2008 map of world democracies

Embedded democracy is a form of government in which democratic governance is secured by democratic partial regimes. The term "embedded democracy" was coined by political scientists Wolfgang Merkel, Hans-Jürgen Puhle, and Aurel Croissant, who identified "five interdependent partial regimes" necessary for an embedded democracy: electoral regime, political participation, civil rights, horizontal accountability, and the power of the elected representatives to govern. The five internal regimes work together to check the power of the government, while external regimes also help to secure and stabilize embedded democracies. Together, all the regimes ensure that an embedded democracy is guided by the three fundamental principles of freedom, equality, and control.

==Embedded democracy==
The ideal embedded democracy is guided by the three fundamental democratic principles of freedom, equality, and control.

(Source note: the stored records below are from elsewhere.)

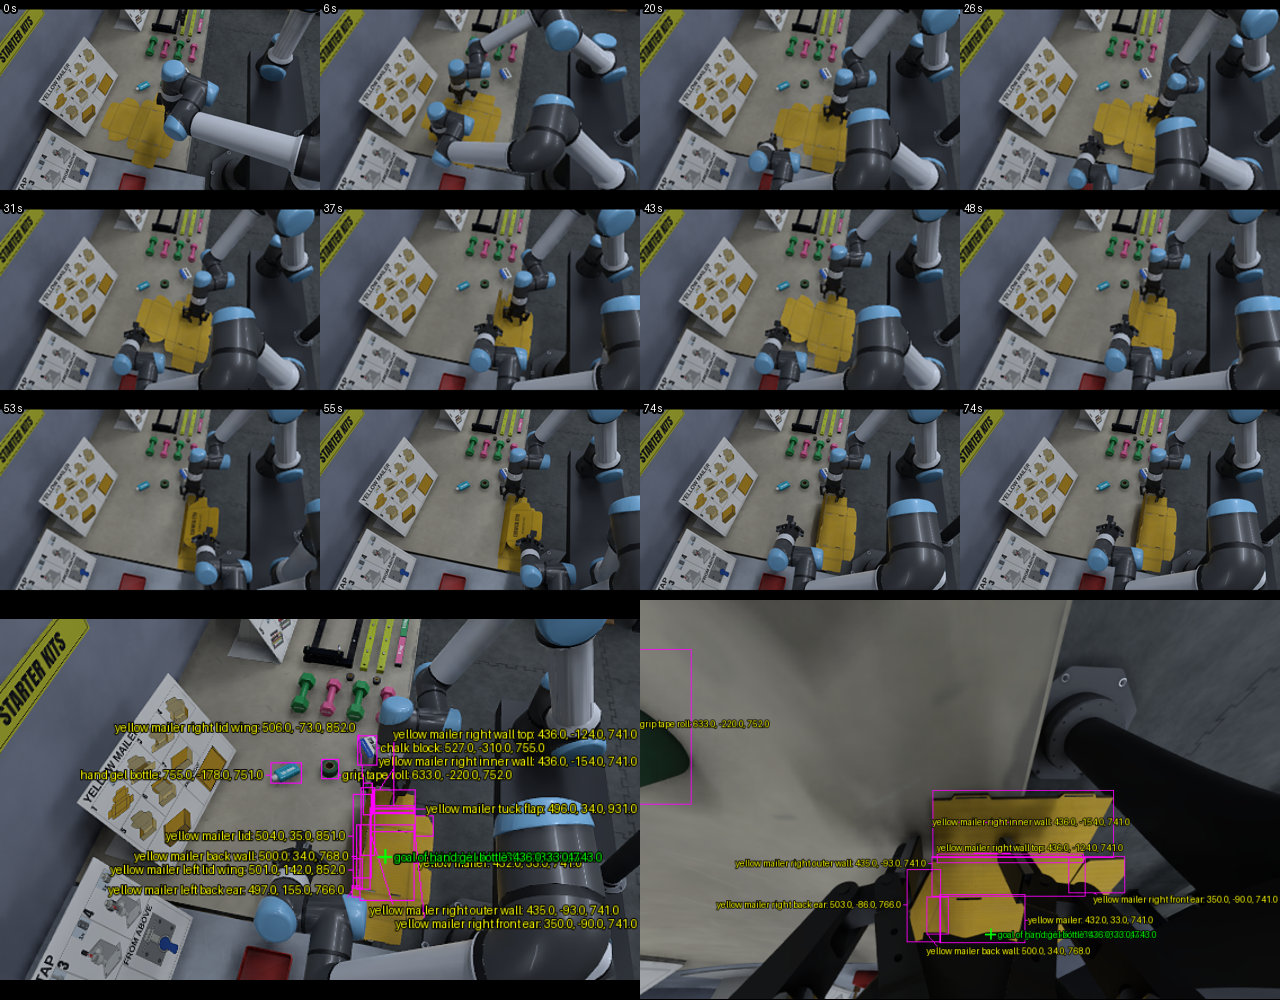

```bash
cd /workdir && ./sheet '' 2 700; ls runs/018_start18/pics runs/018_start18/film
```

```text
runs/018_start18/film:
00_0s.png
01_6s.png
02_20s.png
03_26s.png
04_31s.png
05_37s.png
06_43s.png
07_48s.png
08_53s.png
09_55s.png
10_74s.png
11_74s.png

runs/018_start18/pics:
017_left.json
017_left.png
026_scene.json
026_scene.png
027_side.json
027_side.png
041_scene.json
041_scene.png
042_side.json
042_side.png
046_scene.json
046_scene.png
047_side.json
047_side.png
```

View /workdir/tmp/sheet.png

Merkel uses Robert Dahl's definition of political equality, which includes equality "before the law and in the political process." While equality can infringe upon freedom, an embedded democracy should establish a balance between equality and freedom; to preserve the equality-freedom equilibrium, there must be checks on government power (horizontal and vertical accountability).

===Internal regimes of embedded democracy===

====Democratic electoral regime====
Merkel writes about five different forms of internal embeddedness, with democratic electoral regime occupying the central position because "it is the most obvious expression of the sovereignty of the people, the participation of citizens, and the equal weight allotted to their individual preferences." Democratic electoral regime is the backbone of an embedded democracy because it differentiates between authoritarian regimes and democratic regimes. For a democratic regime, equal political rights are a requirement, and "the citizens of the state should be included" in the political process.

Four factors support the democratic electoral regime: "universal, active suffrage, universal, passive right to vote, free and fair elections and elected representatives." In order to maintain a democratic electoral regime, all four factors must be present. Voters must all be able to vote in free and fair elections, without coercion, to elect representatives for themselves in the government. An electoral democracy is a form of government in which the democratic electoral regime is present, but other attributes of liberal embedded democracies are lacking. Merkel writes that the "electoral democracy merely entails that the election of the ruling elite be based on the formal, universal right to vote, such that elections are general, free and regular."

Freedom House uses its own set of criteria for determining whether or not a state is democratic, which include the existence of free and fair elections Furthermore, "the most popular definition of democracy equates it with regular elections." The principle of democratic electoral regimes is an important one for embedded democracy because electoral regimes are the base of democracies; electoral regimes act as the foundation for the other internal regimes due to the importance of elections for democratic processes.

====Political participation====
The internal regime of political participation is closely related to the electoral regime. According to Merkel, participatory rights "make the public arena an independent political sphere of action, where organizational and communicative power is developed." Political participation is facilitated by freedom of expression, freedom of assembly, the right to petition, and freedom of the press. In Merkel's vision of embedded democracy, citizens are able to form independent interest groups and organize parties to help them express their political preferences. Political participation is not limited to traditional institutionalized channels for expression; it can take place in arenas like the private media and civil society. Some scholars of democracy disagree with Merkel's assertion that frequent political participation is the ideal for a representative democracy. Joseph Schumpeter sees direct participation as limited to elections in a representative democracy; in the intervals between elections, citizens allow representatives to speak for them. Robert Dahl argues that only a small portion of the population will be active in political participation and warns that mass participation in a representative democracy could lead to dictatorship.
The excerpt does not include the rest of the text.